The third report, The State of Agriculture and Trade in the Colony of New South Wales, was the most impartial and least contentious. It afforded a generally clear picture of farming and grazing in the Sydney district and west of the Blue Mountains. It did not sufficiently acknowledge the important developments of the Illawarra district and tended to suggest incorrectly that agriculture had stagnated under Macquarie. Otherwise it was well presented and included useful accounts of the state of revenue, trade and the country’s economic position.

Macquarie was the first to see beyond the limits of the convict settlement or the opportunities for self-enrichment that had characterised the early colony. His vision, by 1821, was shown in a public building and town-planning programme that had established a solid infrastructure for the colony. Exploration had reached deep into the inland and settlement and agriculture were following, north and south along the coastline and inland beyond Bathurst. Agriculture was, in fact, creating the conditions for the colony to become almost economically self-sufficient. The non-Aboriginal population of the colony including VDL was approximately 37,000, of whom at least 8,000 were free settlers or had been born in the colony. However, frustration and recurring bouts of illness led him to submit his resignation on several occasions. A serious illness in 1819 almost proved fatal, and the pressures of Bigge’s commission of inquiry into the state of the colony reinforced his desire to end his term of office and return home to defend the charges made against his administration. Finally at the end of 1820, he learned that his third application for resignation had been accepted though it was not until 12 February 1822 that he and his wife and son departed for England. Macquarie had converted NSW from a rebellion-torn penitentiary to a settlement of substance. His broad sense of justice and humanity was radical by Georgian standards and was expressed in his willingness to readmit emancipated convicts to society without regard for their past.

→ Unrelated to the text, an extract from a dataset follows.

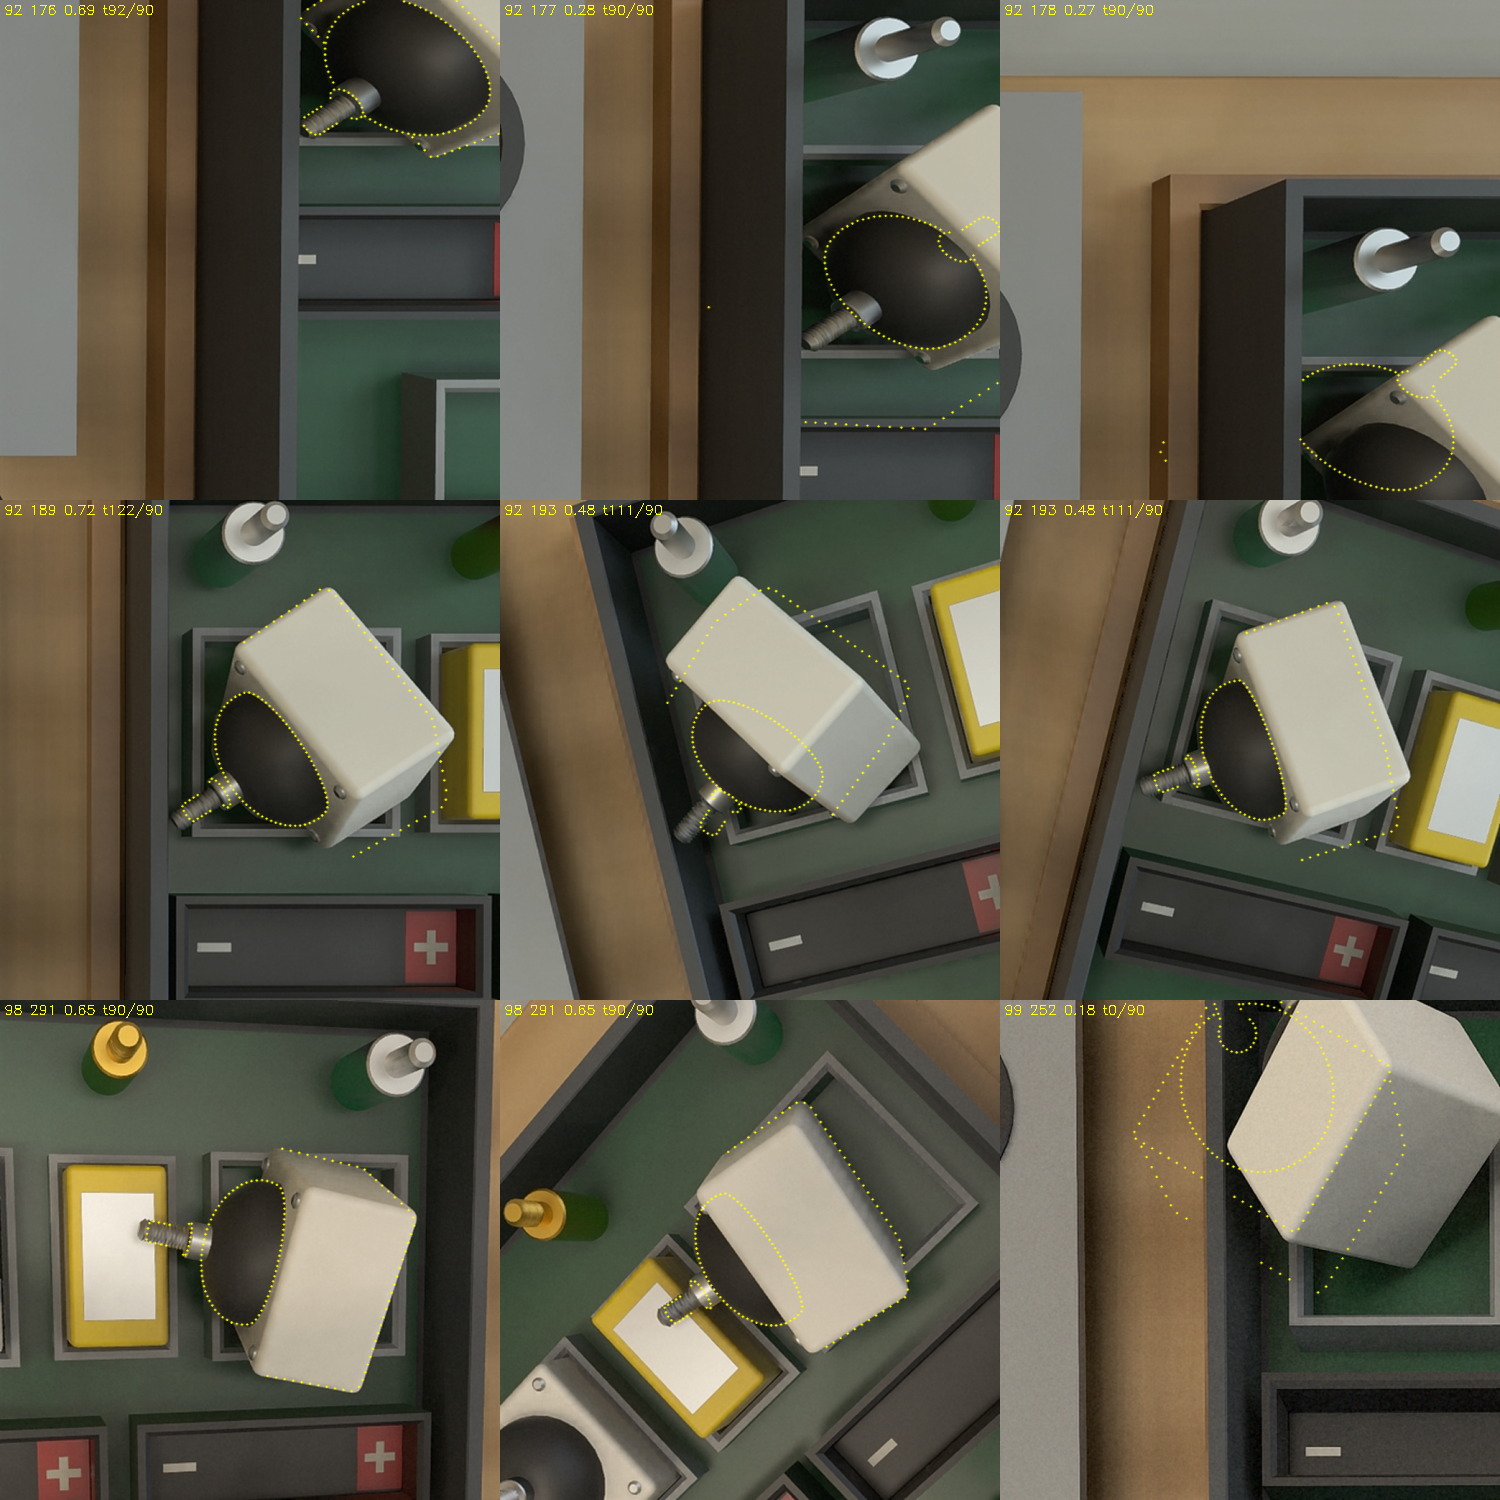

By 1822, a colony created by transportation had begun to evolve away from its penal origins. Although free settlers had begun to arrive in the colony in the early 1790s, it was not until after 1815 that in both NSW and VDL, there was sustained growth and new land was brought into cultivation.[11] Constitutionally, NSW was founded as an autocracy run by the Governor, although the early governors effectively ruled by consent, with the advice of military officers, officials and leading settlers and exercised their powers within the restraints of British law. By the early 1820s, it was widely believed that the deterrent effect of transportation had declined and there had been a blurring between the respective positions of emancipists and free settlers. Bigge’s reports sought to restore transportation as ‘an object of real terror’ by calling for greater severity in the treatment of convicts, an end to free grants of land at the end of their sentences and a continuance of their subordinate status by not admitting them to positions of social responsibility. For Bigge, the future of the colony lay with the free settlers who would possess the land, employ the convicts and produce wool. Free immigration was no longer incidental to the purposes of settlement and this meant that the autocratic system needed to be modified and a system of government more suitable for free subjects of the Crown introduced. This, for Bigge, meant a legislature to curb the autocratic tendencies of governors and a judicial system that safeguarded the rule of law. This restraint on rule by decree exacerbated the existing tensions between exclusives and emancipists and opened up a three-way contest for power between successive governors and these two groups that dominated colonial politics until the 1850s.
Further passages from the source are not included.